Здесь ночь также имела свой особый характер. Не говоря об открытых всю ночь до рассвета лавках под сосновой веткой, из которых разносились песни со звуками скрипок, цимбал, домр, дудок, и к которым челядь украдкой пробиралась, под многими палатками угощались в складчину, неприхотливо, но сытно. В эту пору напитки возбуждали умы, быстрее начинали биться сердца, смелей высказывались затаенные мысли и чувства, и здесь гнев против господ все возрастал и становился грозным.

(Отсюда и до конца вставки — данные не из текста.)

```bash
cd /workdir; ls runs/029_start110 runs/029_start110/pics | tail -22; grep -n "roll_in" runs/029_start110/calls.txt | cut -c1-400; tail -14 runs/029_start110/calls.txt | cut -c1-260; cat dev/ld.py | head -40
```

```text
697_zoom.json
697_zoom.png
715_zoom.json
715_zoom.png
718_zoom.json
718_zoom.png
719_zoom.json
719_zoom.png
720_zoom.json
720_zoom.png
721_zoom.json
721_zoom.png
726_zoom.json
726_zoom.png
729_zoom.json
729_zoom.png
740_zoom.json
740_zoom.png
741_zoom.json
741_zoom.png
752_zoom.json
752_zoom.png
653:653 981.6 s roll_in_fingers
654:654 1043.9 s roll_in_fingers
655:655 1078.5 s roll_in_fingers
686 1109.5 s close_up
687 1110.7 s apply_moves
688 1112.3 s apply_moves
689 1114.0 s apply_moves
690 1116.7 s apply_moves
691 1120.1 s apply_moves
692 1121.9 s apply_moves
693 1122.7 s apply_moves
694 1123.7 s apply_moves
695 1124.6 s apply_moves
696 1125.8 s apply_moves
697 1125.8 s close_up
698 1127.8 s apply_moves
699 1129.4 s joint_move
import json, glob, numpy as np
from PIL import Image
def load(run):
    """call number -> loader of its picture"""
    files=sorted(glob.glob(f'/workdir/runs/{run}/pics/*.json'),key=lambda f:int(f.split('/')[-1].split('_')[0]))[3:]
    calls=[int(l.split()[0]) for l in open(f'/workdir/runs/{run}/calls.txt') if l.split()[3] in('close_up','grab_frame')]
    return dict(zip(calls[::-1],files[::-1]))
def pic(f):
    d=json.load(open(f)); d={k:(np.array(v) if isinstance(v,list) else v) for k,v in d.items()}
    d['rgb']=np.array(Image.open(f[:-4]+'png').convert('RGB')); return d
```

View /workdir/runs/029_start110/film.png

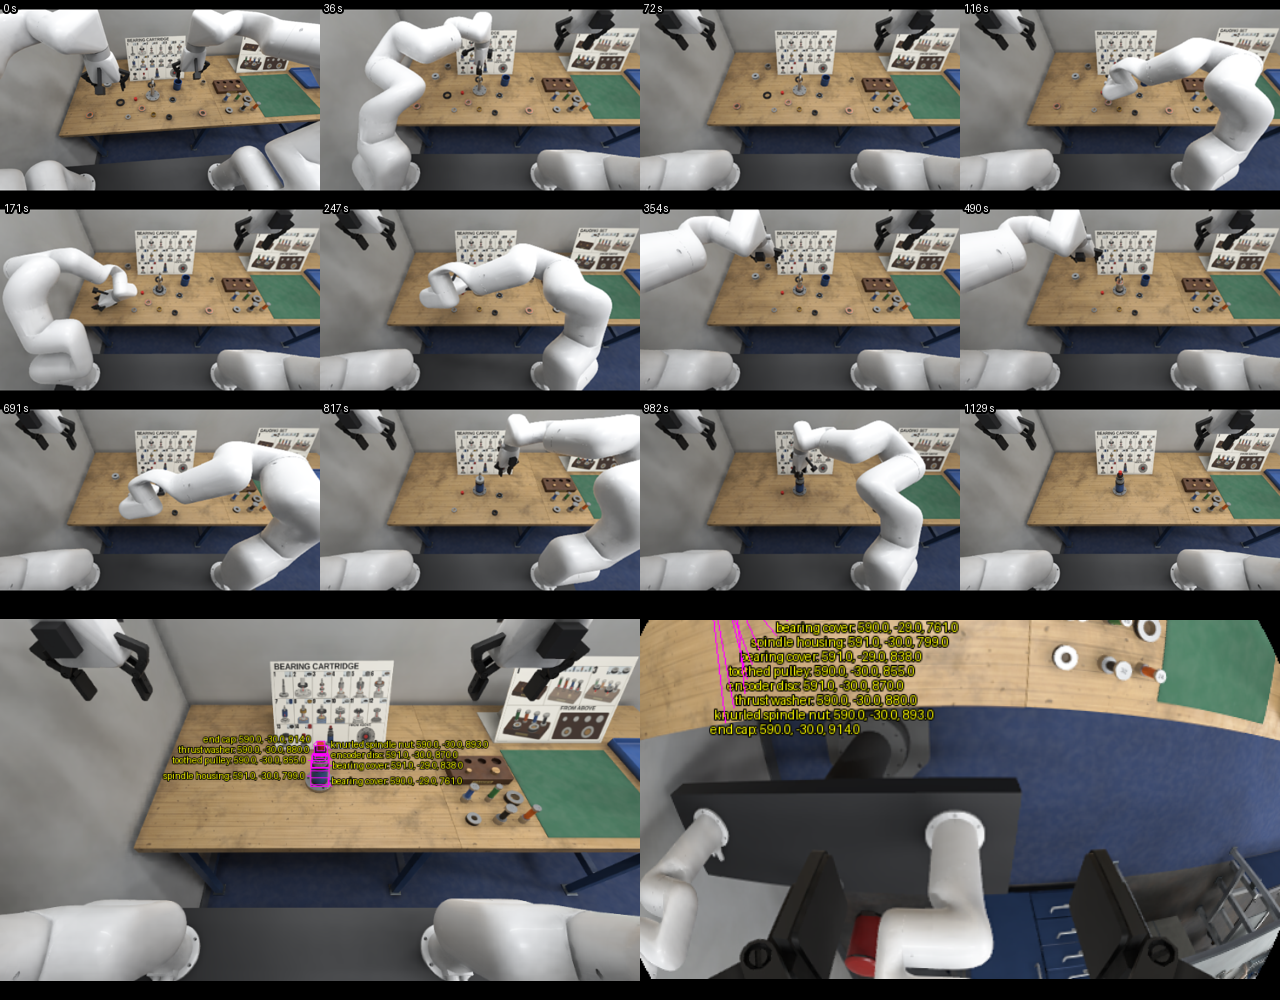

Его искусно разжигали каждый день новыми рассказами и довольно уже было самого вида этой роскоши, как будто насмехающейся над бедностью и скудостью большинства шляхтичей, чтобы возмутить и вызвать жажду мщения.
Малейшее действительно или якобы сказанное в покоях словцо, снабжаемое всевозможными комментариями и передаваемое из уст в уста, разжигало все больше враждебное настроение. Утверждали, что примас и гетман с презрением отзывались о шляхетской толпе в серых накидках и называли ее сбродом. Шляхта, услышав что-нибудь подобное, хваталась за сабли, скрежеща зубами, и нередко только охлаждающим ночам да успокоительному сну были обязаны господа тем, что на них не нападали, когда они ехали в павильон.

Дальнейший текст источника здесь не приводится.